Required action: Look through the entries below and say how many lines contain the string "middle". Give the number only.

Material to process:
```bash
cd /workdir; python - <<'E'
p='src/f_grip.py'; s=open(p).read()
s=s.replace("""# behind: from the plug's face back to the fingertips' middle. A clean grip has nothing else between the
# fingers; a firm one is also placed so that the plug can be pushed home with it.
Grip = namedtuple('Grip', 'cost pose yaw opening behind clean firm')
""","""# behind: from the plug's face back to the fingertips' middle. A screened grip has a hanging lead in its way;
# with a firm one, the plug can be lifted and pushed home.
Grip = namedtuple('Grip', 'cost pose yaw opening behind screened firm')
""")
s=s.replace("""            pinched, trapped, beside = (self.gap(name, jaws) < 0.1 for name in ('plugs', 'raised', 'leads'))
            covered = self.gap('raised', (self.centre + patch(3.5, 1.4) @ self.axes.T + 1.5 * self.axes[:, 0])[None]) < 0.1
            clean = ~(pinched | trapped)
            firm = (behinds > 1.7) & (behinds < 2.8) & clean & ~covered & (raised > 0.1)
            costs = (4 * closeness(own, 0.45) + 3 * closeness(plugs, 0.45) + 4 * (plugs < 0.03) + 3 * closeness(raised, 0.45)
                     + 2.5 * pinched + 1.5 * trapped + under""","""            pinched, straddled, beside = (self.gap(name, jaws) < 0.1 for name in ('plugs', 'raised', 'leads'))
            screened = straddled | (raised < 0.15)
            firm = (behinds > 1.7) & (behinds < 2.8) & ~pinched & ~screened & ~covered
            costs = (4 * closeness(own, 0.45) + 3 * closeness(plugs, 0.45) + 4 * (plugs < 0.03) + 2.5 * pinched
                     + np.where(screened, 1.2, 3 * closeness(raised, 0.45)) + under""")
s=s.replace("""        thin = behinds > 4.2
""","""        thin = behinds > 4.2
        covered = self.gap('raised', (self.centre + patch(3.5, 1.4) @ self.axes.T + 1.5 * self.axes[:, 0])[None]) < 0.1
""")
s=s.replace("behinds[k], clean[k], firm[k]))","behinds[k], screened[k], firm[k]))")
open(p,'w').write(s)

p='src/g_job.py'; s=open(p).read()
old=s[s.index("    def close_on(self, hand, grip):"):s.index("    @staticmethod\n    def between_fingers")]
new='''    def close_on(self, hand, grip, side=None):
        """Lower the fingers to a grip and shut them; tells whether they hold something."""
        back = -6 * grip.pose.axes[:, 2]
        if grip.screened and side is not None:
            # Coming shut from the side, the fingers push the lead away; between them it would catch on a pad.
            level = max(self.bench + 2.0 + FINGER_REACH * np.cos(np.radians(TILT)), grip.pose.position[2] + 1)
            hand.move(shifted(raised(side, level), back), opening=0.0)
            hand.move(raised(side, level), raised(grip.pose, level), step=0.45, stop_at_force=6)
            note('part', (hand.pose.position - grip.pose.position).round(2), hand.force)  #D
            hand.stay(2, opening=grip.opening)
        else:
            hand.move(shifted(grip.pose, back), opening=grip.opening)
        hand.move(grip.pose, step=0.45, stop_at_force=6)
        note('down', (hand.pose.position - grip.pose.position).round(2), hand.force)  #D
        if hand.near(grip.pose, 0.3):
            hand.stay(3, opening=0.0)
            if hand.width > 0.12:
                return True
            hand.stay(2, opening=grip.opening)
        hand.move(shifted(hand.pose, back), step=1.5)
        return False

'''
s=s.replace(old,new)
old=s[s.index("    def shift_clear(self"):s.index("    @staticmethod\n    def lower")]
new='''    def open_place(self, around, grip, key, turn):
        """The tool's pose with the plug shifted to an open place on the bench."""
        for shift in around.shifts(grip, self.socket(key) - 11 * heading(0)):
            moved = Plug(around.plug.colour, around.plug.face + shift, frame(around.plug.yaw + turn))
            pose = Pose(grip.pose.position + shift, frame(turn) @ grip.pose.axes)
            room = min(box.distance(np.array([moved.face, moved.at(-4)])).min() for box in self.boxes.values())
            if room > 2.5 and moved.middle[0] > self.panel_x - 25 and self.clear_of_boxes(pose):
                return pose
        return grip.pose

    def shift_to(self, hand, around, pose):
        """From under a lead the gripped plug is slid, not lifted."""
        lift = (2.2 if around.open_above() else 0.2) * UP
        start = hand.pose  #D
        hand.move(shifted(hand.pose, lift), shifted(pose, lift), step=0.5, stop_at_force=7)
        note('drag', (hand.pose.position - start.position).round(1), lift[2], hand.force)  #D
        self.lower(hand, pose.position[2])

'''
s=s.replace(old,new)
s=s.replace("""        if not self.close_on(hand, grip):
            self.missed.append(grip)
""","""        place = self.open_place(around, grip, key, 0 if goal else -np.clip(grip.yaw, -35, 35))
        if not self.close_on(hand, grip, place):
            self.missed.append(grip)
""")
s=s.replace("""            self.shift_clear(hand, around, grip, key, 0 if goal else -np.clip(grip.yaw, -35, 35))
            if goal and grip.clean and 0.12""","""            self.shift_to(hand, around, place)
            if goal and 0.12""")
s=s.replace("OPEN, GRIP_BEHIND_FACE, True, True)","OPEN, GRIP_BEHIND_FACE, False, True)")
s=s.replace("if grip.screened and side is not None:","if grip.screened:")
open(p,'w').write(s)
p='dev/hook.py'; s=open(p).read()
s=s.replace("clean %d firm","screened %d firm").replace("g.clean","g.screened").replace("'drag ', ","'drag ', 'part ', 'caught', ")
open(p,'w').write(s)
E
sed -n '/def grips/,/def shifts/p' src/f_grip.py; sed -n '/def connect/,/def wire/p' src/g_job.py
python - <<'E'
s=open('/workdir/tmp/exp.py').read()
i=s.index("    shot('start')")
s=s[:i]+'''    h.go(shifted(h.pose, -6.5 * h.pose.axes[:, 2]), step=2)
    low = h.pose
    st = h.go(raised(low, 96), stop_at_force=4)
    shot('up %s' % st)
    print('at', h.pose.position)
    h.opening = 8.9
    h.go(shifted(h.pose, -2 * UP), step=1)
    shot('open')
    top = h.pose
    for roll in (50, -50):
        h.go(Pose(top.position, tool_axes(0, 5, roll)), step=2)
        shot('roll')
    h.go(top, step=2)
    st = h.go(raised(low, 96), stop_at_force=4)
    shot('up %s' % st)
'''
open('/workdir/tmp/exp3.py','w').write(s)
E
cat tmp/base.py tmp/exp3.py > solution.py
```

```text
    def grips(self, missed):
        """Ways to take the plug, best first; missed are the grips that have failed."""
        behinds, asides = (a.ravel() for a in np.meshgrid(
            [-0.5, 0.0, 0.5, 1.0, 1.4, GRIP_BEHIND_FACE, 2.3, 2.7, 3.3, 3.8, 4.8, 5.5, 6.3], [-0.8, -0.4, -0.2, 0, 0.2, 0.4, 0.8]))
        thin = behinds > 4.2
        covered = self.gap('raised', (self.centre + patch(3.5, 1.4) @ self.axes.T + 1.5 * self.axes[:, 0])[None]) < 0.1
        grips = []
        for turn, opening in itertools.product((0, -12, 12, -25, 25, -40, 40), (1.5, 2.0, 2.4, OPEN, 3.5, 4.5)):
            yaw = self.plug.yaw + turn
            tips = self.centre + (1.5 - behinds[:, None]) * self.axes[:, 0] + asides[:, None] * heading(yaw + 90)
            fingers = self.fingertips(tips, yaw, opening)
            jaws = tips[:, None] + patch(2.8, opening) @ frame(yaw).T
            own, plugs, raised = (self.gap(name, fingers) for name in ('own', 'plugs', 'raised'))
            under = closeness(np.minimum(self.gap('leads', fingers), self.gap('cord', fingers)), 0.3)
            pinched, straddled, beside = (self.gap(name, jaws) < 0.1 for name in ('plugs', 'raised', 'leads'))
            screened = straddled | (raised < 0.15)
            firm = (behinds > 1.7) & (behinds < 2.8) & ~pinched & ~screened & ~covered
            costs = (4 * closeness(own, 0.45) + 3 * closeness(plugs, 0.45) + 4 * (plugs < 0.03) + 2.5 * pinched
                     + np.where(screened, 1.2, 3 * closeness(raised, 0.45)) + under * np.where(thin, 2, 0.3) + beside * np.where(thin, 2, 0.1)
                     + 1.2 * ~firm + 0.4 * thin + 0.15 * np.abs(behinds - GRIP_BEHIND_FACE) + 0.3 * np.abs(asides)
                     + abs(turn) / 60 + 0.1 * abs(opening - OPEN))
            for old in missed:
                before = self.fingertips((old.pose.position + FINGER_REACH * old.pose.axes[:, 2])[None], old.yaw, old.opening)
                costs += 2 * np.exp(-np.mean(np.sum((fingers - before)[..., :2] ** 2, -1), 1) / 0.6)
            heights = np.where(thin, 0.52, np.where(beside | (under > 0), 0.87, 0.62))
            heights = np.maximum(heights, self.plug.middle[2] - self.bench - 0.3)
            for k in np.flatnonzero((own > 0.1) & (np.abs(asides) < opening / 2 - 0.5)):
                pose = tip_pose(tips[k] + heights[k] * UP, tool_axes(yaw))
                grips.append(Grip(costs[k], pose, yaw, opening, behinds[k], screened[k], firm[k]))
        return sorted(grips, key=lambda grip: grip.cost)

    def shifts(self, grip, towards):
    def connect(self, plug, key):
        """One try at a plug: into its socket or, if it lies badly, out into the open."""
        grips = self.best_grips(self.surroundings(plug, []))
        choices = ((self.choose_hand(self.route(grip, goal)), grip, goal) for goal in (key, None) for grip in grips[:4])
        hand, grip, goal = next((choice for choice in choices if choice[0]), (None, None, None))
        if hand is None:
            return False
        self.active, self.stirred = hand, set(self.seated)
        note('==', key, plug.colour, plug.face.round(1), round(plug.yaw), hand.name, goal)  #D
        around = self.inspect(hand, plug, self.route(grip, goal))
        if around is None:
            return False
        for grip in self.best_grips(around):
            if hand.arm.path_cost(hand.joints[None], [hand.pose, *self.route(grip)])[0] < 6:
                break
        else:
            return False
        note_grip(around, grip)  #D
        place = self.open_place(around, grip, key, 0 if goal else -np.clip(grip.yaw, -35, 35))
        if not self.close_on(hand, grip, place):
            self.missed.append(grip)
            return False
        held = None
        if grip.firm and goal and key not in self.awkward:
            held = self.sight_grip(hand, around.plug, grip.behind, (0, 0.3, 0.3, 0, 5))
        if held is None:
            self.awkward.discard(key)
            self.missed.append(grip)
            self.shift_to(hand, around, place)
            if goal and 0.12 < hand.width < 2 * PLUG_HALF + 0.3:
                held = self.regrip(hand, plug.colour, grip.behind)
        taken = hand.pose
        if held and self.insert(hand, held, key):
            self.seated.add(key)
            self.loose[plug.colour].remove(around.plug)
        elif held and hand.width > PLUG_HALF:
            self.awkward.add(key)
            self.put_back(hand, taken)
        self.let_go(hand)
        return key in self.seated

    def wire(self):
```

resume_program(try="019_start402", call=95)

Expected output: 4